I’ll be honest, I was thinking I had an ulcer. My wife thought it made sense and it was a stressful time at work. Some of my symptoms, which of course I looked up online, seemed to fit. So yes, it was definitely an ulcer. Or cancer. I had a family history of cancer, so maybe cancer? My mind was reeling while I was driving and holding back an urge to purge.
What happened next is still something of a blur for me. I remember walking through the ER doors, getting registered and then being led into an exam room. I remember the nurse taking my blood and asking for a urine sample, which was something I was nowhere near able to provide. I remember being so proud of myself when I could finally complete the urine test and get them off my back. What I remember the most, though, was when one of the ER doctors sat next to my bed and said, without any particular flourish, “from your labs it looks like you have Type 1 Diabetes”.
I’m not sure how my face remained as stoic as it did after this little reveal. Of all the explanations, diabetes was never in the realm of possibilities. It seemed odd to the doctor, too, given that I have had no genetic history of diabetes. Like I said, if anything I would have expected cancer first. The doctor said it was unusual for Type 1 to present this late in life, but not impossible. Usually it’s a childhood disorder, yet at times it can present in adulthood.
What I will say is this: having diabetic ketoacidosis (DKA) when presenting to the ER makes you one of their top priorities. Well assuming no one is having chest pains or there wasn’t a major trauma. I was treated like the King of the ER for about an hour… until the trauma happened. Glad that people had to steal my personal thunder.
Anyway, my point is that had I let my issues go on any further then I could have ended up in a coma, which would have made my day much worse. The thing that I keep looking back on, however, is a conversation that I had with one of the wonderful ER nurses. When giving the history of my issue I mentioned a few times that sweet taste when I threw up at home before coming to the ER, which I swore was applesauce. She said that really stuck out to her, because something about it just didn’t seem right and that it sounded related to a diabetic episode.
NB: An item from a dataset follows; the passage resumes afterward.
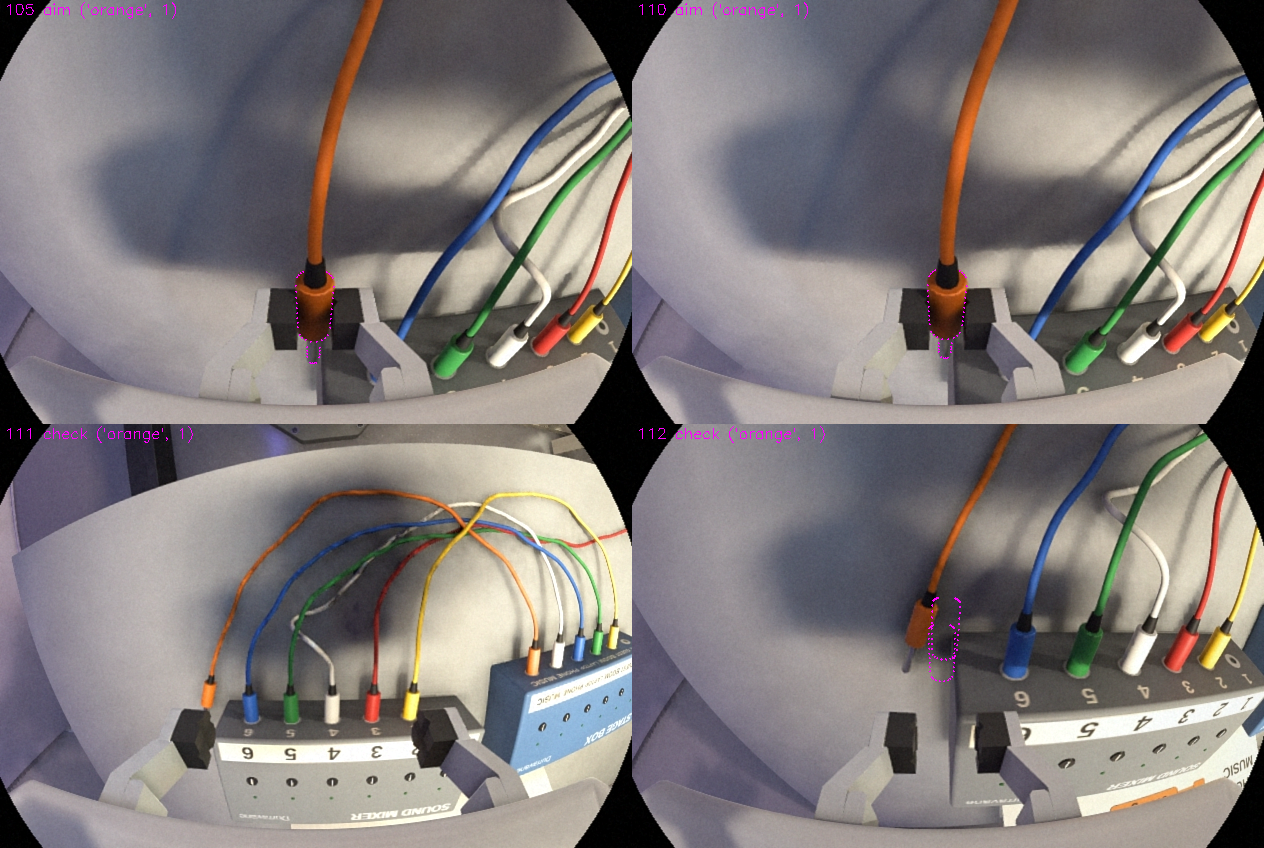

That nurse was probably instrumental to putting my ER care on the correct path.
I spent the next two and a half days in the hospital, getting poked and prodded and infused with insulin. Obviously I’m better now than when I walked through the ER doors; the infection in my tooth is nearly gone, I’ve been eating solid food again and I’m alive. All signs that the week ended on a somewhat positive note. Strangely enough (or not, for those of you who know the signs), I no longer find myself craving as much water. Nor am I visiting the bathroom nearly as much.
What really changed, though, is who I was coming out of the hospital. When I arrived, I was just a guy worried that his ulcer was causing him problems, or that his cancer had just flared up, or whatever idiot buzzwords I had running through my head. The man who left, though, was someone new: a fully functioning diabetic taking his first steps into a completely new world.
So that’s my new focus for this site. For years I have been trying to find a theme, an idea to keep both my attention and yours. And now I have it. This little space on the Internet will be where I will document my journey from the man I was to the man I now need to be. I know my life isn’t changing that dramatically, but for me it is a completely different way of looking at how I live and function. My mission now is to share that journey, and the struggles and successes that I find along the way.